Joel Klein, MD. Senior Vice President and CIO of University of Maryland Medical System (Baltimore). Without a doubt it was the huge vaccination effort. We set up mass vaccination sites in a convention center, an NFL stadium, and a ballroom-sized lecture hall with public self-signup and a super-fast experience end-to-end. We have surpassed administering 642,000 doses of vaccine given and helped Maryland become the sixth most-vaccinated state in the country. There were lots of little things we did to make the process smoother as we went along, but it was the size, speed and scope of this work that will probably and hopefully never be repeated!
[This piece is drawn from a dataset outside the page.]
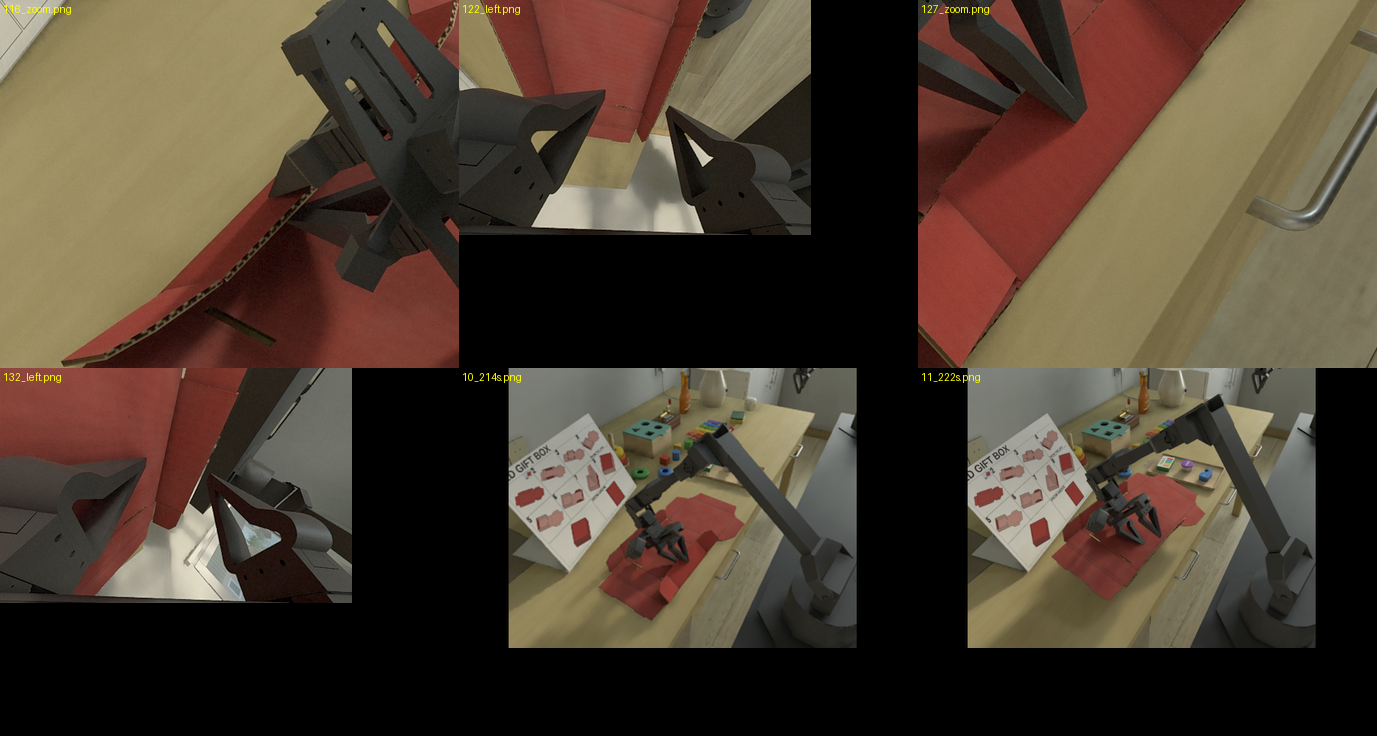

Myra Davis. Chief Information Innovation Officer at Texas Children's Hospital (Houston). In response to COVID-19 in 2020 and 2021, Texas Children’s Hospital needed a way to continue leading care for more than 1.2 million of its children and women patients. The challenge presented to the various COVID-19 task forces was to figure out how to maintain the quality of care at the same or higher volumes while keeping patients and employees safe. At the same time, Texas Children’s Hospital, along with its pediatric centers, urgent care and other centers desired to get the COVID-19 vaccine into local communities. In order to accomplish these goals, we relied on the automation and scalable possibilities technology could offer.
Over the past year, Texas Children’s employees worked in partnership to enable offering online appointments, telehealth video visits, electronic questionnaires and e-check in — improving our patient’s flexibility and choice of how they receive leading quality care. We further achieved the goal of expanding the vaccine into local communities by enabling pop-up sites at local schools, churches, and community sites by enabling pop-up cellular network locations, connecting care workers back to our global Epic EHR, for registration, documentation, and consent. Vaccine sites were able to be set up and torn down in less than 24 hours and most sites were able to offer 1,000+ vaccines per day. The leadership and partnership with operations and technology allowed Texas Children’s to connect with and support the community in mass-scale in record times and numbers, furthering our mission to provide leading care for children and women.
Eric Goodwin. Vice President and CIO at Universal Health Services (King of Prussia, Pa.). We are excited to continue optimizing our nurses’ experience using our EMR. With the significant demands on each nurse’s time during this unprecedented pandemic, our clinical informatics team has worked to make the EMR easier to use and more efficient for nursing. Our front-line nurses and nursing councils were instrumental in providing input and suggestions to drive a more efficient user experience. Multiple optimization projects have streamlined system use and reduced time in the EMR per patient. For example, time spent by nurses on documentation tasks in the EMR has now decreased by over 30 percent since 2019.